Quan Rixiang, Cantero Chinchilla Sergio, Liu Fengyuan
School of Electrical, Electronic and Mechanical Engineering, University of Bristol, Bristol BS8 1TR, UK.
Bioengineering (Basel). 2025 Mar 19;12(3):315. doi: 10.3390/bioengineering12030315.
Scaffolds are critical in regenerative medicine, particularly in bone tissue engineering, where they mimic the extracellular matrix to support tissue regeneration. Scaffold efficacy depends on precise control of 3D printing parameters, which determine geometric and mechanical properties, including Young's modulus. This study examines the impact of nozzle temperature, printing speed, and feed rate on the Young's modulus of polylactic acid (PLA) scaffolds. Using a Prusa MINI+ 3D printer (Prusa Research a.s., Prague, Czech Republic), systematic experiments are conducted to explore these correlations. Results show that higher nozzle temperatures decrease Young's modulus due to reduced viscosity and weaker interlayer bonding, likely caused by thermal degradation and reduced crystallinity. Printing speed exhibits an optimal range, with Young's modulus peaking at moderate speeds (around 2100 mm/min), suggesting a balance that enhances crystallinity and bonding. Material feed rate positively correlates with Young's modulus, with increased material deposition improving scaffold density and strength. The integration of an Artificial Neural Network (ANN) model further optimized the printing parameters, successfully predicting the maximum Young's modulus while maintaining geometric constraints. Notably, the Young's modulus achieved falls within the typical range for cancellous bone, indicating the model's potential to meet specific clinical requirements. These findings offer valuable insights for designing patient-specific bone scaffolds, potentially improving clinical outcomes in bone repair.

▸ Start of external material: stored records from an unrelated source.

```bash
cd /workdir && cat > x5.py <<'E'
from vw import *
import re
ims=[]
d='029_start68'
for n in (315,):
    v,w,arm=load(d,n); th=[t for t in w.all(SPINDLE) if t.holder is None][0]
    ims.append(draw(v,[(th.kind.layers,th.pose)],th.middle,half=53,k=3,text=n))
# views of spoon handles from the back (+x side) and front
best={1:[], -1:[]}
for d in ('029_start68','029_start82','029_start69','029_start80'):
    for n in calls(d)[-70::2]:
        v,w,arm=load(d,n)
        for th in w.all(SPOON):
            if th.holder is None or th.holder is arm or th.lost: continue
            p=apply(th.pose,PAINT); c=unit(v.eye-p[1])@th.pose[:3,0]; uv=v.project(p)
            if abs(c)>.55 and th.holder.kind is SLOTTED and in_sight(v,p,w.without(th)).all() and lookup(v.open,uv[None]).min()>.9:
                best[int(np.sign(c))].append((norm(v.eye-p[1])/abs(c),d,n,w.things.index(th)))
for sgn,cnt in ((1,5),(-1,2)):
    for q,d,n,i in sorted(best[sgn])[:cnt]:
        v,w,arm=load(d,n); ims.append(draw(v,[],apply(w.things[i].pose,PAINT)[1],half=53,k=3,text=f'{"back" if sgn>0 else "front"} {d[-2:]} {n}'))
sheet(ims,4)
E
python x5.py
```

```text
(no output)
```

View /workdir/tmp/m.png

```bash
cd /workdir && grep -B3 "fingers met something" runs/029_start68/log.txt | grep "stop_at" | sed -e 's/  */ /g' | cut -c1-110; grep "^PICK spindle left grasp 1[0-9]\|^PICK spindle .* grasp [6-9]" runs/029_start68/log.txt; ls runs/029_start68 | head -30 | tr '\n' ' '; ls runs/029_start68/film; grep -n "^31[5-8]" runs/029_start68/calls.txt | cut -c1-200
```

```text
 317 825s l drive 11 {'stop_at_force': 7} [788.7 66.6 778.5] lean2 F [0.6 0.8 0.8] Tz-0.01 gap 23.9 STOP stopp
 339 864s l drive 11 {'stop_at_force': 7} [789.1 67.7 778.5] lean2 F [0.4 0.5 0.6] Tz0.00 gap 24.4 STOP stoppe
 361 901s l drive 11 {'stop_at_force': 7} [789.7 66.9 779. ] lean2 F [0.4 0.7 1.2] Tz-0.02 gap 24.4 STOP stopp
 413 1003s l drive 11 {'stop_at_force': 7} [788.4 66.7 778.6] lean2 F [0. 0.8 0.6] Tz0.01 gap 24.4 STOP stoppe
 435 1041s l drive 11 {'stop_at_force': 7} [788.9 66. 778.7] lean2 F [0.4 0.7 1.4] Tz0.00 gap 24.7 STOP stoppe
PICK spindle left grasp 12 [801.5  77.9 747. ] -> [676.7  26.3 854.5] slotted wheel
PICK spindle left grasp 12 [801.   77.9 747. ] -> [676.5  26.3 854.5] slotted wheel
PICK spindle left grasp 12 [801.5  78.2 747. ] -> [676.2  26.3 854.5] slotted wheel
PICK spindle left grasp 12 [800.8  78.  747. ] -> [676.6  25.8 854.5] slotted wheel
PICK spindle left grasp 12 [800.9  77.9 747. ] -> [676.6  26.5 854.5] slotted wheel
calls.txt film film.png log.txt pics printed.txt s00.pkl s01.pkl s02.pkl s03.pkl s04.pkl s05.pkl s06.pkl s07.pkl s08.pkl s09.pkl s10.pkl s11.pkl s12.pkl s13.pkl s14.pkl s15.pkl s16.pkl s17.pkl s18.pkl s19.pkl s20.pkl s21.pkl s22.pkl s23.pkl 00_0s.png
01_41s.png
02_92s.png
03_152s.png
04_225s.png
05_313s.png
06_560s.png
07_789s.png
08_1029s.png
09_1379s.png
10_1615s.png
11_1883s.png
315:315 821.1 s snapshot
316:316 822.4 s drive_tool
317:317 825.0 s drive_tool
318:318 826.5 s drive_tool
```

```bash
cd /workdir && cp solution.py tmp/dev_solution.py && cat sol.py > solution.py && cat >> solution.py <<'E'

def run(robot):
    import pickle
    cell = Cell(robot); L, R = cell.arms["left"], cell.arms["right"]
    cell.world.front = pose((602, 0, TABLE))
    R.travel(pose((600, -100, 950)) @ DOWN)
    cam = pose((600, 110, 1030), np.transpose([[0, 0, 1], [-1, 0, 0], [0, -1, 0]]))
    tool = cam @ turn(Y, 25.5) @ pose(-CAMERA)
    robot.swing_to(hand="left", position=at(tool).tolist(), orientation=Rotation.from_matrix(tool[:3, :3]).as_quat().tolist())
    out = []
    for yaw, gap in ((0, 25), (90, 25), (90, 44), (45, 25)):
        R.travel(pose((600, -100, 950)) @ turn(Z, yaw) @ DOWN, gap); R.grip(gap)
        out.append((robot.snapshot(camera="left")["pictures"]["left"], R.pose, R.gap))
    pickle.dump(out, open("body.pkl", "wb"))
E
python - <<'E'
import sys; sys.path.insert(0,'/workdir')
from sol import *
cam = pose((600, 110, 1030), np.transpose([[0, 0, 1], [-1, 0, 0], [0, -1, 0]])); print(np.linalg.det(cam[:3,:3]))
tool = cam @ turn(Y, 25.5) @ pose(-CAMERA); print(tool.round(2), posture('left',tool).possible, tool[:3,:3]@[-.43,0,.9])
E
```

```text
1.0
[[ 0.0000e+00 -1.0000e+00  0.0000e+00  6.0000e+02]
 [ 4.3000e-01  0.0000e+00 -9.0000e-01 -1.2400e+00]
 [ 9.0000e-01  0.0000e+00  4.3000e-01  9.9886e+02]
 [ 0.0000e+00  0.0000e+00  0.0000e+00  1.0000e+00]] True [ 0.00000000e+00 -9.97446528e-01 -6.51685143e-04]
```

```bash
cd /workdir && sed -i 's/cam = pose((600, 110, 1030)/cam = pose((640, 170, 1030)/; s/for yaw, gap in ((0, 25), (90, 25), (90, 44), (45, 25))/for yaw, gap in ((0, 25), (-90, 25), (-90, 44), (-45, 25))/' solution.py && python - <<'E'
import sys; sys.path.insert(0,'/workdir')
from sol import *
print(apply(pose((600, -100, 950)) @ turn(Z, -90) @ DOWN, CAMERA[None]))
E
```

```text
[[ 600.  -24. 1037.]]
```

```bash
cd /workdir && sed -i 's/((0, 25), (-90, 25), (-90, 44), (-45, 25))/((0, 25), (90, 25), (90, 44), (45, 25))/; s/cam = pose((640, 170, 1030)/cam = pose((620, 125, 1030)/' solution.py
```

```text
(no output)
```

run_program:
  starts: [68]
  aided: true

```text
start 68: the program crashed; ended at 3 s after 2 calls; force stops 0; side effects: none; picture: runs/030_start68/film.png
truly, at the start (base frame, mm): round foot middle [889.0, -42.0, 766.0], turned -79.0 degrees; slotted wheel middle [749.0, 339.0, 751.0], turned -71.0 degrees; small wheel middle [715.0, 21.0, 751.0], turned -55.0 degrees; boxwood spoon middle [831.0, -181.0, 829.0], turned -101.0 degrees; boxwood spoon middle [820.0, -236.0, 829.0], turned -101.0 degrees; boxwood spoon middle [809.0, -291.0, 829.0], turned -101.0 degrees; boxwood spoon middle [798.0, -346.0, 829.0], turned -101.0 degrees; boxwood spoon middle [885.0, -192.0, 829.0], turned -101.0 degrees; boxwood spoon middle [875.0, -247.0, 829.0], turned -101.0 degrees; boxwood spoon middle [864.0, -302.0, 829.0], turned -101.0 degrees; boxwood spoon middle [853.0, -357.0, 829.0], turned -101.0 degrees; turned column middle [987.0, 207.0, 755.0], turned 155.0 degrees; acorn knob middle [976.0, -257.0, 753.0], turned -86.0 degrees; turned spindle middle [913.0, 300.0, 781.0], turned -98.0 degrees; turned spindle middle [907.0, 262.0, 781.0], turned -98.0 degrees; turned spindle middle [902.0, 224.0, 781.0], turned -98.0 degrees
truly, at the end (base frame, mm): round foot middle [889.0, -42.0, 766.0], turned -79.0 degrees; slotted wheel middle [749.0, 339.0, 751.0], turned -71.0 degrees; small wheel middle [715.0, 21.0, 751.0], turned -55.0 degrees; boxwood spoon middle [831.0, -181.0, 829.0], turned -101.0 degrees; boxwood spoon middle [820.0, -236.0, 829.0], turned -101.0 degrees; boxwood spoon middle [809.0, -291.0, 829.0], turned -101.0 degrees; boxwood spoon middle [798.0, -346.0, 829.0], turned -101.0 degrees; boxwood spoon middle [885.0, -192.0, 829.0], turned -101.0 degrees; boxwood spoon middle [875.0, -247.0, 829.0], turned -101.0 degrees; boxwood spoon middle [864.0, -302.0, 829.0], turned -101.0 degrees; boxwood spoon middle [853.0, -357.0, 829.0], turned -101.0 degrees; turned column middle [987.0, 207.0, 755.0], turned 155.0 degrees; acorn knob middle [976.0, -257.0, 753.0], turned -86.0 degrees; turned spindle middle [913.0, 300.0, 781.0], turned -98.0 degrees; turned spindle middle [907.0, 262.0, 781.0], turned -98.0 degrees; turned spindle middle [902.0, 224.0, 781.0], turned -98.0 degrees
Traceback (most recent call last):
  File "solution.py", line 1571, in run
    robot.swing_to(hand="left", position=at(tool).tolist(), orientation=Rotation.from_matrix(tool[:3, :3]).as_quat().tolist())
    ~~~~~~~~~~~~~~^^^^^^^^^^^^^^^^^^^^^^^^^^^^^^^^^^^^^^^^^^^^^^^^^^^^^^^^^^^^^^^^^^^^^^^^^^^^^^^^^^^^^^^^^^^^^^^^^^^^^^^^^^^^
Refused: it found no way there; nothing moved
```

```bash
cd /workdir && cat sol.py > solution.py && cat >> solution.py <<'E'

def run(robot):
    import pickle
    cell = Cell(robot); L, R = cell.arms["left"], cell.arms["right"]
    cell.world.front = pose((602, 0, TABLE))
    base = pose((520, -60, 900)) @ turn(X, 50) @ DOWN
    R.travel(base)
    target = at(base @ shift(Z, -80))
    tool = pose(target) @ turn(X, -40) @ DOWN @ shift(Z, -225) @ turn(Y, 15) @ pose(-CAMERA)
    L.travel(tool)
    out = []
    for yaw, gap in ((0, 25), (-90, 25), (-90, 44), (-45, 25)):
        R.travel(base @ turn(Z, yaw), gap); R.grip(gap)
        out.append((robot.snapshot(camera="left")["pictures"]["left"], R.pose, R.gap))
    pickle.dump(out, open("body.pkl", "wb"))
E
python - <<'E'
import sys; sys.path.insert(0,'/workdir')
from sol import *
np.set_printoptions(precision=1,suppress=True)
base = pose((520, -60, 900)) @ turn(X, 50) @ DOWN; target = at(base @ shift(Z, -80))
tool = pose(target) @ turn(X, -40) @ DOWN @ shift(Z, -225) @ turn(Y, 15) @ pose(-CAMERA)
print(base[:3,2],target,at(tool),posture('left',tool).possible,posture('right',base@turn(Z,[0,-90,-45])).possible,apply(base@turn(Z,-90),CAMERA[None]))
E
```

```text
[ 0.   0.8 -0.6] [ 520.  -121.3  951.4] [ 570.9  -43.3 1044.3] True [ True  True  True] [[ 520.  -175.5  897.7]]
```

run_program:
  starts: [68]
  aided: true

支架在再生医学中至关重要,尤其是在骨组织工程领域,在该领域中,它们模拟细胞外基质以支持组织再生。支架的功效取决于对3D打印参数的精确控制,这些参数决定了包括杨氏模量在内的几何和力学性能。本研究考察了喷嘴温度、打印速度和进料速率对聚乳酸(PLA)支架杨氏模量的影响。使用Prusa MINI+ 3D打印机(Prusa Research a.s.,布拉格,捷克共和国)进行了系统实验,以探究这些相关性。结果表明,较高的喷嘴温度会降低杨氏模量,这是由于粘度降低和层间结合力减弱所致,这可能是由热降解和结晶度降低引起的。打印速度呈现出一个最佳范围,杨氏模量在中等速度(约2100毫米/分钟)时达到峰值,这表明存在一种能增强结晶度和结合力的平衡。材料进料速率与杨氏模量呈正相关,材料沉积增加会提高支架的密度和强度。人工神经网络(ANN)模型的整合进一步优化了打印参数,在保持几何约束的同时成功预测了最大杨氏模量。值得注意的是,所获得的杨氏模量落在松质骨的典型范围内,这表明该模型有潜力满足特定的临床需求。这些发现为设计个性化骨支架提供了有价值的见解,有可能改善骨修复的临床效果。